Abolition today

As I’ve been on this journey to learn, and act, related to Mutual Aid and Black Lives Matter, I’ve been learning what is meant by abolition today. When I thought about abolition, I thought about the abolition of slavery, or the death penalty. Today abolition refers to the abolition of police and a punitive criminal justice system.

BLM Philly seeks the abolition of police, jails, and the criminal justice system. Simultaneously, we are advancing solutions and supports that counteract the damage the carceral system has inflicted on our communities.

Black Lives Matter, Philadelphia

This morning I came across this amazing article about criminal justice.

On Aug. 21, Michael Stepanek drove his car through our Iowa Freedom Riders protest in Iowa City, hitting several of us and scaring the hell out of the rest of us. His justification, that we needed an “attitude adjustment,” is a white supremacist outlook.

Earlier this month, we heard from the Associated Press that his charges would be dropped and that Stepanek wouldn’t go to prison. Between Huffington Post and the Chicago Tribune, the news got around about the judge’s decision, and the vast majority of folks we heard from were disturbed and furious that Johnson County District Judge Paul Miller let him off without additional incarceration.

But to wish prison on this man is to misunderstand the Black Lives Matter protests of this summer, and to misunderstand the centuries of abolitionist work that have led us here.

Our country is obsessed with revenge. When harm occurs, the only consequences we have been taught to imagine are punitive ones. We have been taught that if someone has “done wrong,” they must be punished to learn a lesson.

Scholar and activist Angela Davis has described this false notion of justice: “Retributive justice is when we have internalized the idea that when someone commits a harm, we must do to them what they have done to us. If we feel injured, then they must also be injured. This is a vengeful retributive justice that has drastically limited our ability to respond to social harm with humanity and compassion. When harm occurs, right now we don’t ask, ‘How can we build relationship with them so that the harms no longer occur?’ We only ask, ‘How can we punish them?’”

So, we must be better than our government officials and our police who imagine only consequences via revenge. We must resist the omnipresent social messaging that revenge is equal to justice. A truly transformative justice centers those who are harmed and works with them to find how to achieve reparations.

But it simultaneously asks “why?” about the harm that occurred and locates individual harms in the context of systemic problems. It seeks to provide resources to people like Mr. Stepanek to ensure that he never commits the same harm again. A truly transformative justice recognizes that harm-doers do not get better in prison. Prison is a site of abuse and dehumanization. It takes people away from their family, friends, community, good education, decent health care, hopefulness — all the things that people need for a healthy life — all things that people need to grow.

No prison for the man who intentionally drove through our protest? We agree, and this is why.
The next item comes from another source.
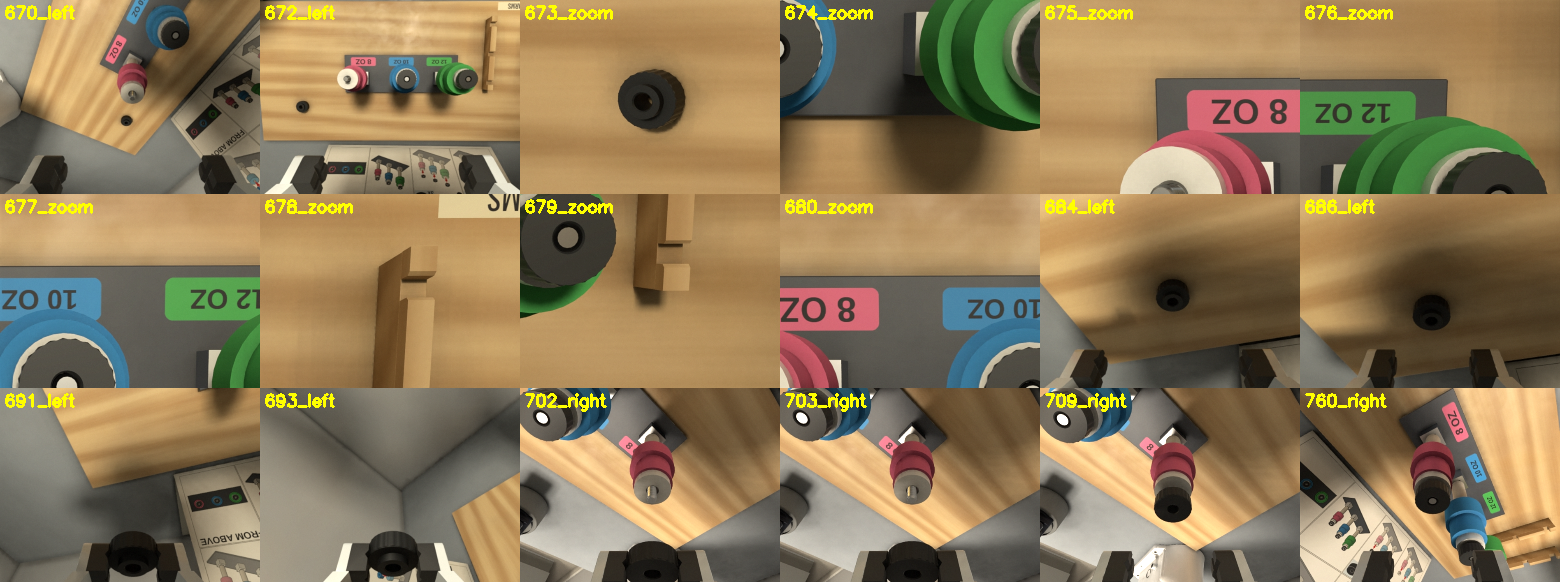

We must never legitimize any part of this rapacious system, steeped in neoliberal reforms and racial capitalism that has unrelentingly plundered Black and Brown life for centuries. Ala Mohamed, Des Moines Register, Iowa View, Jan 16, 2021.

Police terror and mass incarceration do not exist in a vacuum. In our country, harm and punishment have invaded every aspect of society, and have done so with surgical racial precision. We see it in the ways we address drug dependency and mental health crises by disproportionately putting Black and Brown people behind bars instead of providing holistic treatment. We see it in inhumane panhandling laws and cash bail that punishes people for being poor. We see it when we suspend Black children from school and give them detention at disproportionate rates. At each step, our government has legitimized punishing Black and Brown people. It is not surprising, then, that the police commit harm and violence against Black and Brown bodies with impunity—and at alarming rates.

We need to radically reimagine our concept of justice and safety. For too long, we have addressed harm with reciprocal harm. Our elected and appointed officials catered to our worst retributive instincts, resulting in mandatory minimums, sentencing enhancements, and over-policing. What did it get us? An unaddressed drug dependency and mental health crisis, jails overflowing with Black and Brown people, and too many lost loved ones to count.

What we need now is a focus on health and healing. While some pundits and naysayers saw calls to defund the police and invest in Black communities as pipe dreams, our movement did what it always does. We listened, we got to work, and we wrote the BREATHE Act. While it has not been introduced into Congress just yet, we do have champions: Reps. Ayanna Pressley and Rashida Tlaib spoke at the press launch for the bill. We want the next Presidential administration to prioritize the passing of this powerful modern day civil rights legislation. We built the roadmap to take us away from harm and towards health and healing—now, we hope they follow it.

The BREATHE Act Is the Modern-Day Civil Rights Legislation We Need BY PATRISSE CULLORS, Teen Vogue, NOVEMBER 19, 2020

Quakers have a long history of working for the abolition of slavery. And the abolition of the death penalty. Will we contribute to the prison abolition movement today? How can you be involved? One way is to look for Mutual Aid projects and/or Black Lives Matter projects near you. And you can support the Movement for Black Lives’ Breathe Act.